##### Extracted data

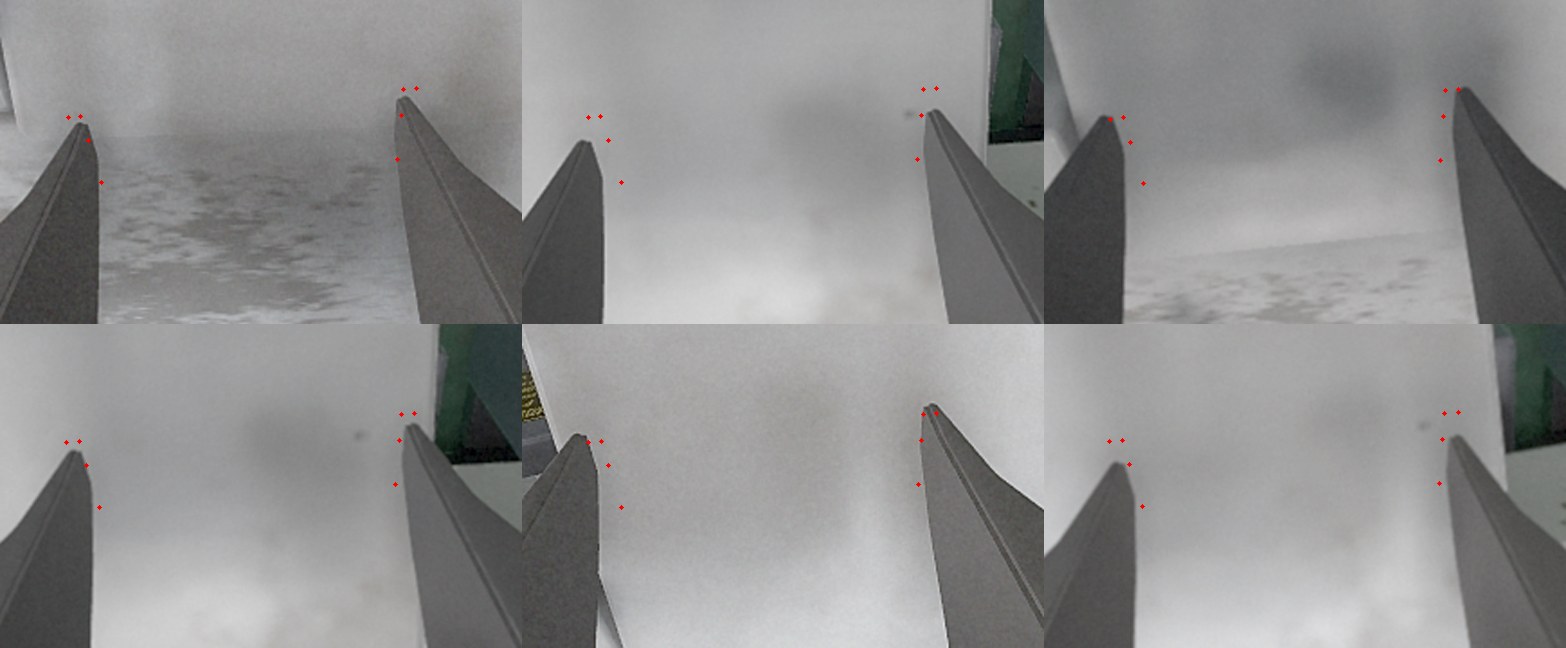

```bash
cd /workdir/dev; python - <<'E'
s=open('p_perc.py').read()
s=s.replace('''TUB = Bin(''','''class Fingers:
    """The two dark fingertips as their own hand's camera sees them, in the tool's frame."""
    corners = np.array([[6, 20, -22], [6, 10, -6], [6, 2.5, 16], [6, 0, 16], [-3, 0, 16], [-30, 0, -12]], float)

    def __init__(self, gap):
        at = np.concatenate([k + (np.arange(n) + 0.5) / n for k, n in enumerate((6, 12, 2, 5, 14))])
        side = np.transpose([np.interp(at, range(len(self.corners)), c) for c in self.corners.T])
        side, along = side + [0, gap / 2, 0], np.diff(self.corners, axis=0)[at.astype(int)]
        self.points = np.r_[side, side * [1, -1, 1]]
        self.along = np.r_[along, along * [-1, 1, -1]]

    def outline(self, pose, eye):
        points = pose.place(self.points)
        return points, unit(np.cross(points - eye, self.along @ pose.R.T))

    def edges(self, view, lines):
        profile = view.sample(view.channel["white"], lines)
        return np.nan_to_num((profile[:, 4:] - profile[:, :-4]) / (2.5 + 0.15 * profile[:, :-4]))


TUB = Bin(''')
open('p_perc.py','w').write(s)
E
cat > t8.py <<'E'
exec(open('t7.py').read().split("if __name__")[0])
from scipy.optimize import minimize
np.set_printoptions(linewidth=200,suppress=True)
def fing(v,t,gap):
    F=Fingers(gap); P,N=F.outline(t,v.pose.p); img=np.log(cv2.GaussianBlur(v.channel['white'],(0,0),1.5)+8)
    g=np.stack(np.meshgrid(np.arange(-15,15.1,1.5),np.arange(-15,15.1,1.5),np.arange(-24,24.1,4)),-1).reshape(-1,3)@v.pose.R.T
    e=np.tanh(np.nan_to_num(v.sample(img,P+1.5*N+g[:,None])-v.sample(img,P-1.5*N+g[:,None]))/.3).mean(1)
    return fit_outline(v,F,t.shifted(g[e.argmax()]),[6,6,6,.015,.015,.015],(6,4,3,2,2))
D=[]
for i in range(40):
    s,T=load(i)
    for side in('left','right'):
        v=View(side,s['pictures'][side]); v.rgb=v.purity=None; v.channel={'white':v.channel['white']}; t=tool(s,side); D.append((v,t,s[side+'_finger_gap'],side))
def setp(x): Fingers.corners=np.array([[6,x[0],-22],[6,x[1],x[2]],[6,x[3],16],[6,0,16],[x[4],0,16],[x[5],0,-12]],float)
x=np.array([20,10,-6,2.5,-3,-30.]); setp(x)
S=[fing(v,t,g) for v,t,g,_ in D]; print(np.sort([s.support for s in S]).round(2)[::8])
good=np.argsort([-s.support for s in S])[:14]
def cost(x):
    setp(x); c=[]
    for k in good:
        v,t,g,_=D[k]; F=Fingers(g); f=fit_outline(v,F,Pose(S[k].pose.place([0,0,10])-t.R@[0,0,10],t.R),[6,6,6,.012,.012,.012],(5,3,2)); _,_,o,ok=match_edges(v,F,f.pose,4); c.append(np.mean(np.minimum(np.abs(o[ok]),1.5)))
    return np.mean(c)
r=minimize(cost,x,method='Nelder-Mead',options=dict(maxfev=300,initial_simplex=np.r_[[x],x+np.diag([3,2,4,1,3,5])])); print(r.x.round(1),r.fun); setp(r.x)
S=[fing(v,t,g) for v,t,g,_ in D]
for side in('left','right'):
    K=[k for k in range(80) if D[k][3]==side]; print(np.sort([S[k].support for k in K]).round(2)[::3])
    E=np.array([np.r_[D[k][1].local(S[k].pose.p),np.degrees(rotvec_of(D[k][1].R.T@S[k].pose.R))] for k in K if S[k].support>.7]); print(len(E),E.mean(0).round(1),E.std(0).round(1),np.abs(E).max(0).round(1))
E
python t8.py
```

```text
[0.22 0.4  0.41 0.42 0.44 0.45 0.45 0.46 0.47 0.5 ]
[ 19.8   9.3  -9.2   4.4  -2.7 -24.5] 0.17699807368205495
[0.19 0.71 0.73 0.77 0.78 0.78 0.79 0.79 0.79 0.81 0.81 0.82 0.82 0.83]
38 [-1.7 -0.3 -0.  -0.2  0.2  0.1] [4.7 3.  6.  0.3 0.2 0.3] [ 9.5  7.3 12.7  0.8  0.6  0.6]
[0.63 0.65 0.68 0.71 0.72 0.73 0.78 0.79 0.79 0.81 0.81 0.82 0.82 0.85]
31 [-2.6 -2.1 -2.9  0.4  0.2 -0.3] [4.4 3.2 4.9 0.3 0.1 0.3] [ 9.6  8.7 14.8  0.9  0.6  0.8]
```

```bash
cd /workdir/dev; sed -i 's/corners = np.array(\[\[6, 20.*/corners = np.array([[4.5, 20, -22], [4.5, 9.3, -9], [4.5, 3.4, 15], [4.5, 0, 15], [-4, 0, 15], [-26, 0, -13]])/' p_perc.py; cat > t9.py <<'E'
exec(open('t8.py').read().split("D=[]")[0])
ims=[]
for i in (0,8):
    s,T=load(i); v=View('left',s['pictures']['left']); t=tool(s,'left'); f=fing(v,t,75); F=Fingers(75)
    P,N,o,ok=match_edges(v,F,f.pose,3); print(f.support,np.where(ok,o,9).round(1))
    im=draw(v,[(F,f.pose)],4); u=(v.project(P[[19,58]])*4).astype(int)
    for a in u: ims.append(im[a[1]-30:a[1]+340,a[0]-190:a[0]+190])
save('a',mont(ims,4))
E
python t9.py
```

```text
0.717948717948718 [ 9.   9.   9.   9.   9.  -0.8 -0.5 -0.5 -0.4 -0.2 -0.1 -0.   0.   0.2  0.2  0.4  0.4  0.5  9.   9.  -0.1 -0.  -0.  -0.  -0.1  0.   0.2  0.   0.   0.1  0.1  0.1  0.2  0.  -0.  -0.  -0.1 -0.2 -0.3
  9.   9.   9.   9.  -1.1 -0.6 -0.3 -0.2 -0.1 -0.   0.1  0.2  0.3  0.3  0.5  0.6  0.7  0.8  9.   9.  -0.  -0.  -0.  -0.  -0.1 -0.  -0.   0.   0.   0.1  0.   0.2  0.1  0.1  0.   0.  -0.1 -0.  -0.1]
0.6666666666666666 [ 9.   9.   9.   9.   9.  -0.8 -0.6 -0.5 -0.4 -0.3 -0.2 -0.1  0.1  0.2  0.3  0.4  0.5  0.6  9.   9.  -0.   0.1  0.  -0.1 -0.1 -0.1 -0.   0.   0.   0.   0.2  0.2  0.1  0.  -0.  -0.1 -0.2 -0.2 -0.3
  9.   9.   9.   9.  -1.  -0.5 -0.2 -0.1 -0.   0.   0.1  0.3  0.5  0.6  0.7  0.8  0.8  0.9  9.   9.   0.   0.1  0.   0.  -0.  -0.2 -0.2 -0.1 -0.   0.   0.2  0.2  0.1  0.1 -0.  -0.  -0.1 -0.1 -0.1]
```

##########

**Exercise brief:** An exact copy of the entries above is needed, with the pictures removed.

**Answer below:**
```bash
cd /workdir/dev; python - <<'E'
s=open('p_perc.py').read()
s=s.replace('''TUB = Bin(''','''class Fingers:
    """The two dark fingertips as their own hand's camera sees them, in the tool's frame."""
    corners = np.array([[6, 20, -22], [6, 10, -6], [6, 2.5, 16], [6, 0, 16], [-3, 0, 16], [-30, 0, -12]], float)

    def __init__(self, gap):
        at = np.concatenate([k + (np.arange(n) + 0.5) / n for k, n in enumerate((6, 12, 2, 5, 14))])
        side = np.transpose([np.interp(at, range(len(self.corners)), c) for c in self.corners.T])
        side, along = side + [0, gap / 2, 0], np.diff(self.corners, axis=0)[at.astype(int)]
        self.points = np.r_[side, side * [1, -1, 1]]
        self.along = np.r_[along, along * [-1, 1, -1]]

    def outline(self, pose, eye):
        points = pose.place(self.points)
        return points, unit(np.cross(points - eye, self.along @ pose.R.T))

    def edges(self, view, lines):
        profile = view.sample(view.channel["white"], lines)
        return np.nan_to_num((profile[:, 4:] - profile[:, :-4]) / (2.5 + 0.15 * profile[:, :-4]))


TUB = Bin(''')
open('p_perc.py','w').write(s)
E
cat > t8.py <<'E'
exec(open('t7.py').read().split("if __name__")[0])
from scipy.optimize import minimize
np.set_printoptions(linewidth=200,suppress=True)
def fing(v,t,gap):
    F=Fingers(gap); P,N=F.outline(t,v.pose.p); img=np.log(cv2.GaussianBlur(v.channel['white'],(0,0),1.5)+8)
    g=np.stack(np.meshgrid(np.arange(-15,15.1,1.5),np.arange(-15,15.1,1.5),np.arange(-24,24.1,4)),-1).reshape(-1,3)@v.pose.R.T
    e=np.tanh(np.nan_to_num(v.sample(img,P+1.5*N+g[:,None])-v.sample(img,P-1.5*N+g[:,None]))/.3).mean(1)
    return fit_outline(v,F,t.shifted(g[e.argmax()]),[6,6,6,.015,.015,.015],(6,4,3,2,2))
D=[]
for i in range(40):
    s,T=load(i)
    for side in('left','right'):
        v=View(side,s['pictures'][side]); v.rgb=v.purity=None; v.channel={'white':v.channel['white']}; t=tool(s,side); D.append((v,t,s[side+'_finger_gap'],side))
def setp(x): Fingers.corners=np.array([[6,x[0],-22],[6,x[1],x[2]],[6,x[3],16],[6,0,16],[x[4],0,16],[x[5],0,-12]],float)
x=np.array([20,10,-6,2.5,-3,-30.]); setp(x)
S=[fing(v,t,g) for v,t,g,_ in D]; print(np.sort([s.support for s in S]).round(2)[::8])
good=np.argsort([-s.support for s in S])[:14]
def cost(x):
    setp(x); c=[]
    for k in good:
        v,t,g,_=D[k]; F=Fingers(g); f=fit_outline(v,F,Pose(S[k].pose.place([0,0,10])-t.R@[0,0,10],t.R),[6,6,6,.012,.012,.012],(5,3,2)); _,_,o,ok=match_edges(v,F,f.pose,4); c.append(np.mean(np.minimum(np.abs(o[ok]),1.5)))
    return np.mean(c)
r=minimize(cost,x,method='Nelder-Mead',options=dict(maxfev=300,initial_simplex=np.r_[[x],x+np.diag([3,2,4,1,3,5])])); print(r.x.round(1),r.fun); setp(r.x)
S=[fing(v,t,g) for v,t,g,_ in D]
for side in('left','right'):
    K=[k for k in range(80) if D[k][3]==side]; print(np.sort([S[k].support for k in K]).round(2)[::3])
    E=np.array([np.r_[D[k][1].local(S[k].pose.p),np.degrees(rotvec_of(D[k][1].R.T@S[k].pose.R))] for k in K if S[k].support>.7]); print(len(E),E.mean(0).round(1),E.std(0).round(1),np.abs(E).max(0).round(1))
E
python t8.py
```

```text
[0.22 0.4  0.41 0.42 0.44 0.45 0.45 0.46 0.47 0.5 ]
[ 19.8   9.3  -9.2   4.4  -2.7 -24.5] 0.17699807368205495
[0.19 0.71 0.73 0.77 0.78 0.78 0.79 0.79 0.79 0.81 0.81 0.82 0.82 0.83]
38 [-1.7 -0.3 -0.  -0.2  0.2  0.1] [4.7 3.  6.  0.3 0.2 0.3] [ 9.5  7.3 12.7  0.8  0.6  0.6]
[0.63 0.65 0.68 0.71 0.72 0.73 0.78 0.79 0.79 0.81 0.81 0.82 0.82 0.85]
31 [-2.6 -2.1 -2.9  0.4  0.2 -0.3] [4.4 3.2 4.9 0.3 0.1 0.3] [ 9.6  8.7 14.8  0.9  0.6  0.8]
```

```bash
cd /workdir/dev; sed -i 's/corners = np.array(\[\[6, 20.*/corners = np.array([[4.5, 20, -22], [4.5, 9.3, -9], [4.5, 3.4, 15], [4.5, 0, 15], [-4, 0, 15], [-26, 0, -13]])/' p_perc.py; cat > t9.py <<'E'
exec(open('t8.py').read().split("D=[]")[0])
ims=[]
for i in (0,8):
    s,T=load(i); v=View('left',s['pictures']['left']); t=tool(s,'left'); f=fing(v,t,75); F=Fingers(75)
    P,N,o,ok=match_edges(v,F,f.pose,3); print(f.support,np.where(ok,o,9).round(1))
    im=draw(v,[(F,f.pose)],4); u=(v.project(P[[19,58]])*4).astype(int)
    for a in u: ims.append(im[a[1]-30:a[1]+340,a[0]-190:a[0]+190])
save('a',mont(ims,4))
E
python t9.py
```

```text
0.717948717948718 [ 9.   9.   9.   9.   9.  -0.8 -0.5 -0.5 -0.4 -0.2 -0.1 -0.   0.   0.2  0.2  0.4  0.4  0.5  9.   9.  -0.1 -0.  -0.  -0.  -0.1  0.   0.2  0.   0.   0.1  0.1  0.1  0.2  0.  -0.  -0.  -0.1 -0.2 -0.3
  9.   9.   9.   9.  -1.1 -0.6 -0.3 -0.2 -0.1 -0.   0.1  0.2  0.3  0.3  0.5  0.6  0.7  0.8  9.   9.  -0.  -0.  -0.  -0.  -0.1 -0.  -0.   0.   0.   0.1  0.   0.2  0.1  0.1  0.   0.  -0.1 -0.  -0.1]
0.6666666666666666 [ 9.   9.   9.   9.   9.  -0.8 -0.6 -0.5 -0.4 -0.3 -0.2 -0.1  0.1  0.2  0.3  0.4  0.5  0.6  9.   9.  -0.   0.1  0.  -0.1 -0.1 -0.1 -0.   0.   0.   0.   0.2  0.2  0.1  0.  -0.  -0.1 -0.2 -0.2 -0.3
  9.   9.   9.   9.  -1.  -0.5 -0.2 -0.1 -0.   0.   0.1  0.3  0.5  0.6  0.7  0.8  0.8  0.9  9.   9.   0.   0.1  0.   0.  -0.  -0.2 -0.2 -0.1 -0.   0.   0.2  0.2  0.1  0.1 -0.  -0.  -0.1 -0.1 -0.1]
```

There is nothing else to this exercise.